La spirale infernale a fait que les médias croient encore avoir le pouvoir d'influencer alors que le peuple, lui, ne souhaite plus être influencé. Il ne veut plus qu'on choisisse à sa place. On aura beau dire que tel candidat débite des insanités, que c'est un menteur invétéré, prouver simplement qu'il raconte des utopies irréalisables, les citoyens n'entendront que ce qu'ils auront envie d'entendre. Les cas Seifeddine Makhlouf et Lotfi Mraihi en sont de parfaits exemples. On aura beau leur dire que le premier n'est candidat à la présidentielle que pour parasiter le scrutin et que le deuxième est un utopiste, déconnecté de la réalité et avec un projet de société dangereux, ils n'écouteront rien. Encore une fois, tout – ou presque – ce qui sortira de la bouche d'un journaliste n'inspirera aucune confiance, sera sujet à méfiance et très souvent immédiatement rejeté. La spirale infernale a fait que les médias, dans leur sacrosaint devoir d'informer, se sont pris pour Dieu tout puissant, ont fait jouer leurs pleins pouvoirs pensant pouvoir agir sur le choix du peuple et créer le peuple qu'ils souhaitaient. Animés souvent de grands idéaux, se sentant responsables de l'avenir du pays et portant, sur leurs épaules, un lourd fardeau, ils pensaient avoir le pouvoir. Le peuple leur a donné une claque. Ils ne l'avaient pas. Pas de cette manière en tout cas. La spirale infernale a fait aussi que les politiques auront beau présenter des programmes fantastiques, des projets de réforme ambitieux et des idées novatrices qui propulseront le pays et le feront sortir du marasme, le peuple ne veut plus en entendre parler. Plus jamais de promesses non tenues, de crises politiques qui entrainent tout un pays, de président qui favorise sa famille au détriment de ceux qui l'ont élu, de députés absentéistes qui se chamaillent comme des enfants dans une cour de récré et de chef de gouvernement aux pratiques troubles et au bilan sombre.

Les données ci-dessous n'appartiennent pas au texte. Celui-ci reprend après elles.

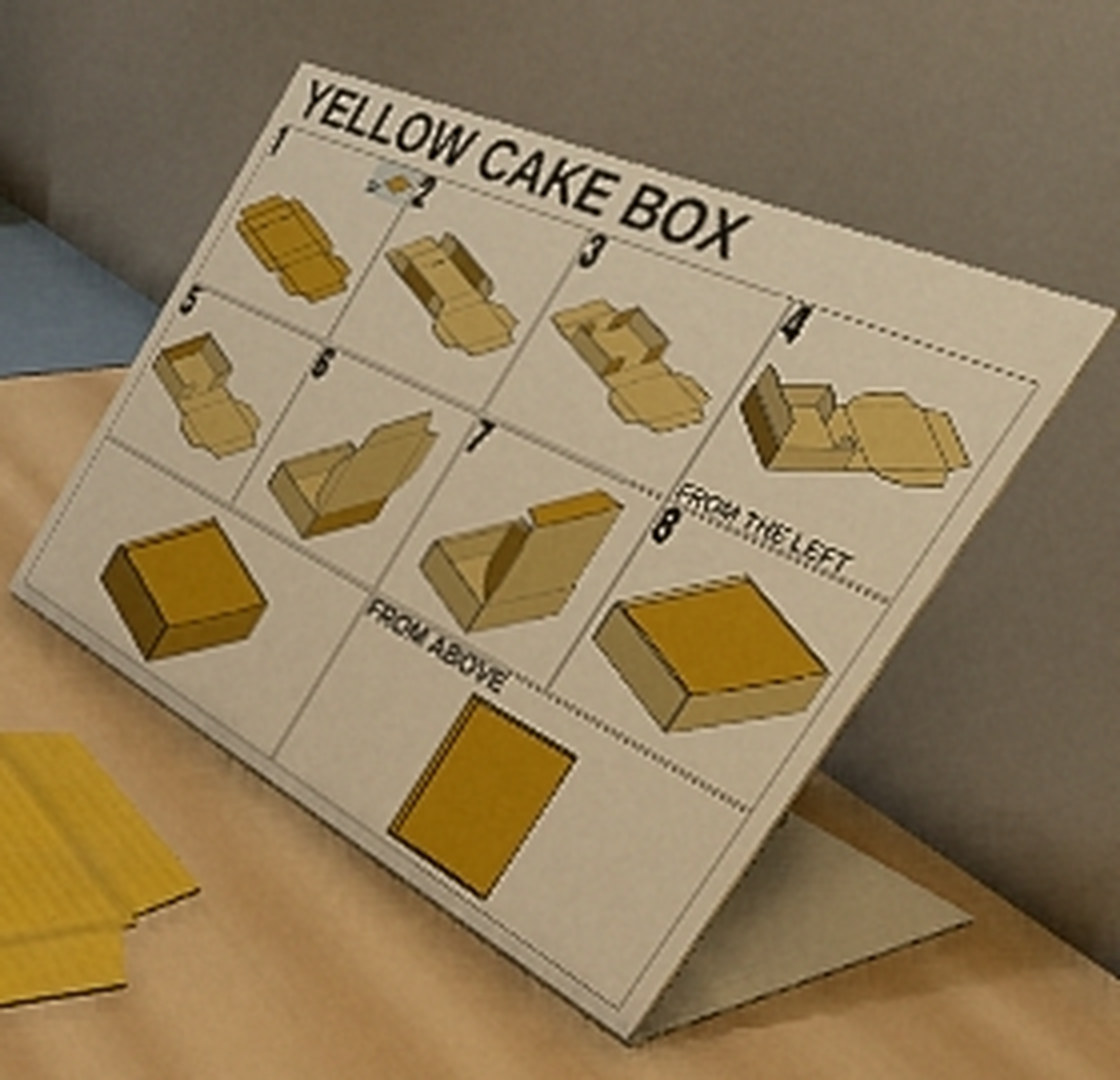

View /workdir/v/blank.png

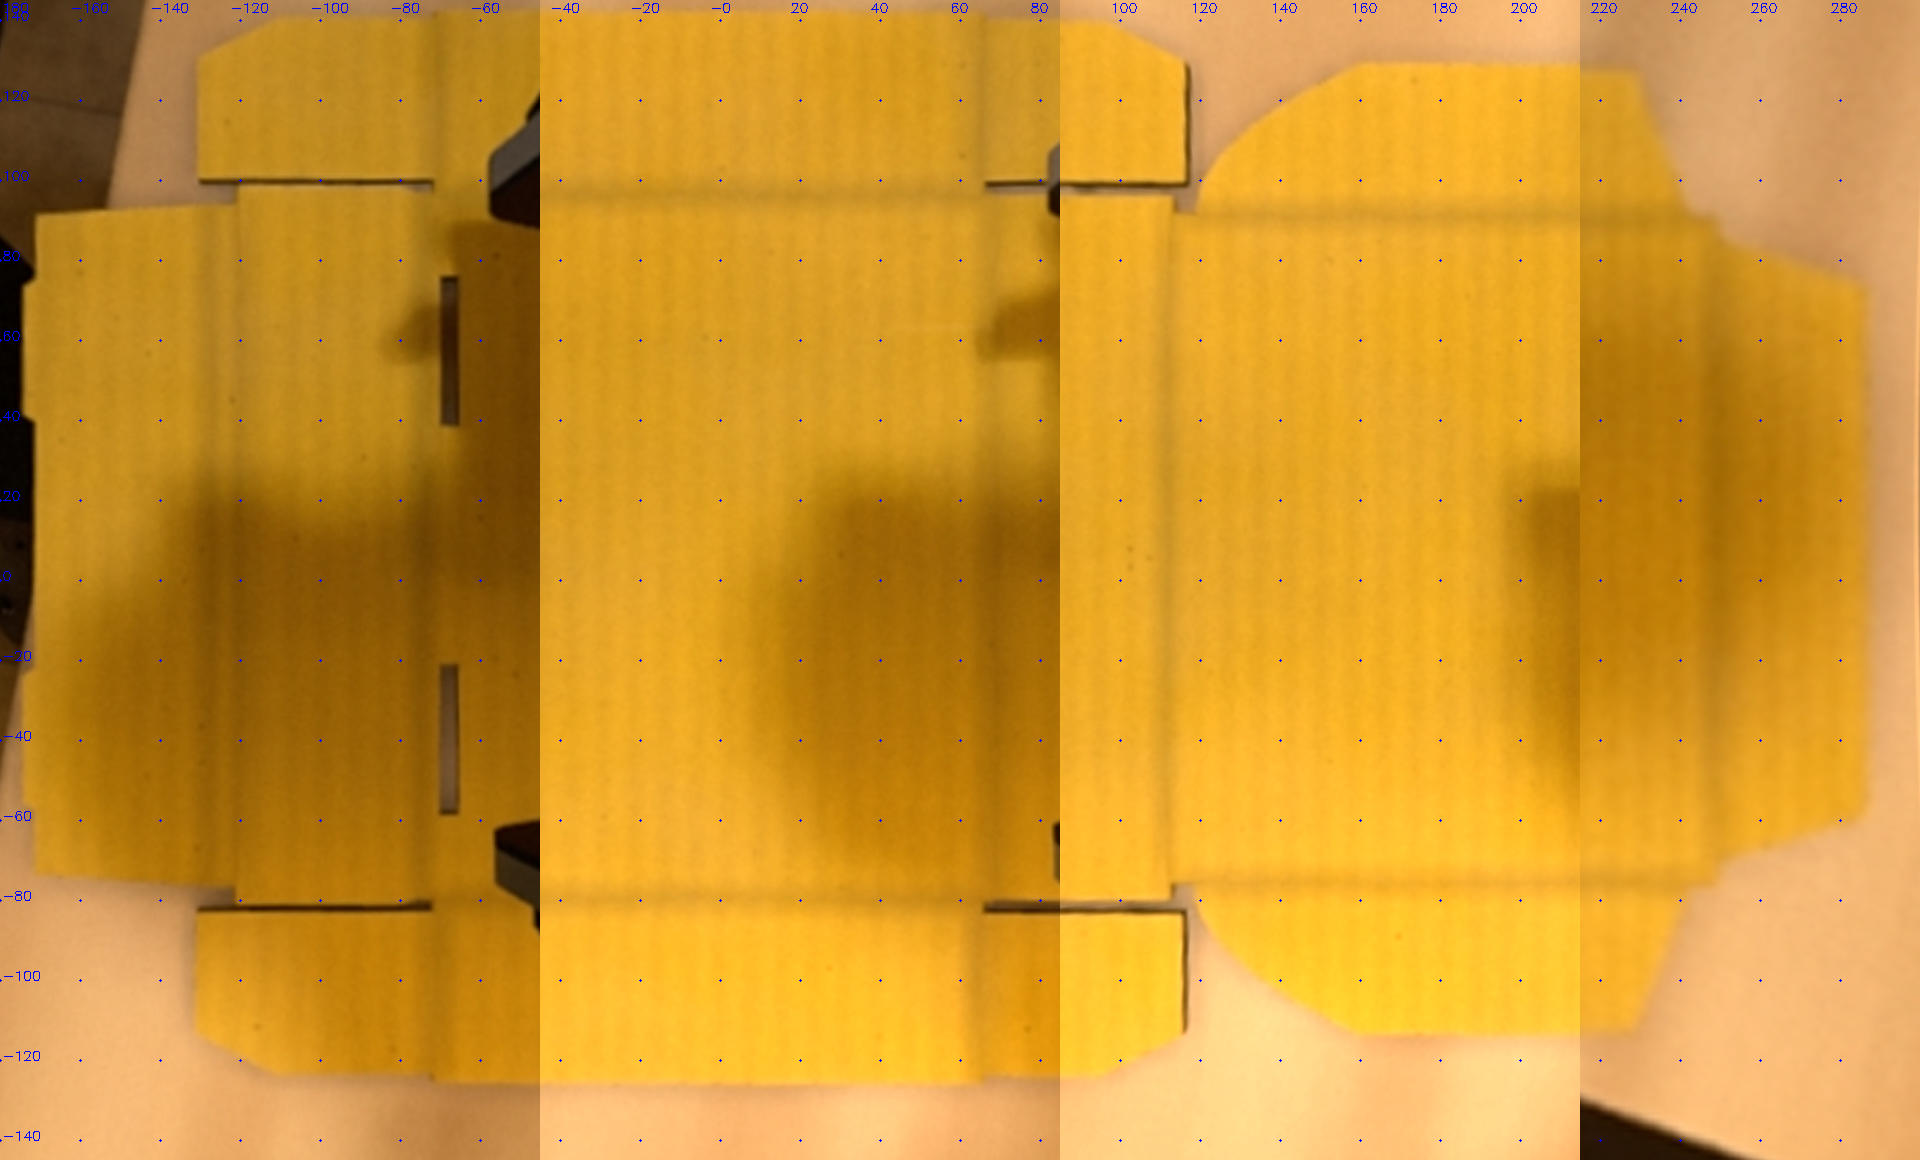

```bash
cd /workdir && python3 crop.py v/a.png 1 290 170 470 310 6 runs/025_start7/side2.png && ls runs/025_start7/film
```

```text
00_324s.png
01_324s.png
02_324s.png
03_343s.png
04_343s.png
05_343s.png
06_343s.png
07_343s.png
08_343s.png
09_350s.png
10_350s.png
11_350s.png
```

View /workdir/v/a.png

Pendant ce temps-là, Kaïs Saïed mène son petit bout de chemin sans avoir besoin de s'expliquer ou de se justifier sur son absence de programme. Il évite les médias (du moins locaux), demande des interviews arrangées, parle peu et dans un langage incompréhensible. Le peuple lui mangerait presque dans la main. Le Messie, le Sauveur, le Prophète est là pour sortir le pays de ce gouffre dans lequel ceux qui y étaient avant l'ont plongé. Il n'a pas besoin de parler au peuple, le peuple parle à sa place. Kaïs Saïed est une sorte de fourre-tout dans lequel les citoyens placent leurs rêves les plus fous et leurs fantasmes les plus inavouables. Toutes les sensibilités y trouvent refuge. Le candidat est atypique, on ne connait rien du monsieur et tant qu'il restera aussi mystérieux, il pourra réunir et satisfaire tout ce beau monde. Kaïs Saïed n'a pas besoin de parler, il ne doit pas le faire. Ceux qui l'adulent peuvent tout mettre à son compte et le placer dans le camp qui leur convient. Le jour où il parlera vraiment, où il s'essaiera au pouvoir, il sera un homme comme les autres, un président comme les autres et il décevra à coup sûr.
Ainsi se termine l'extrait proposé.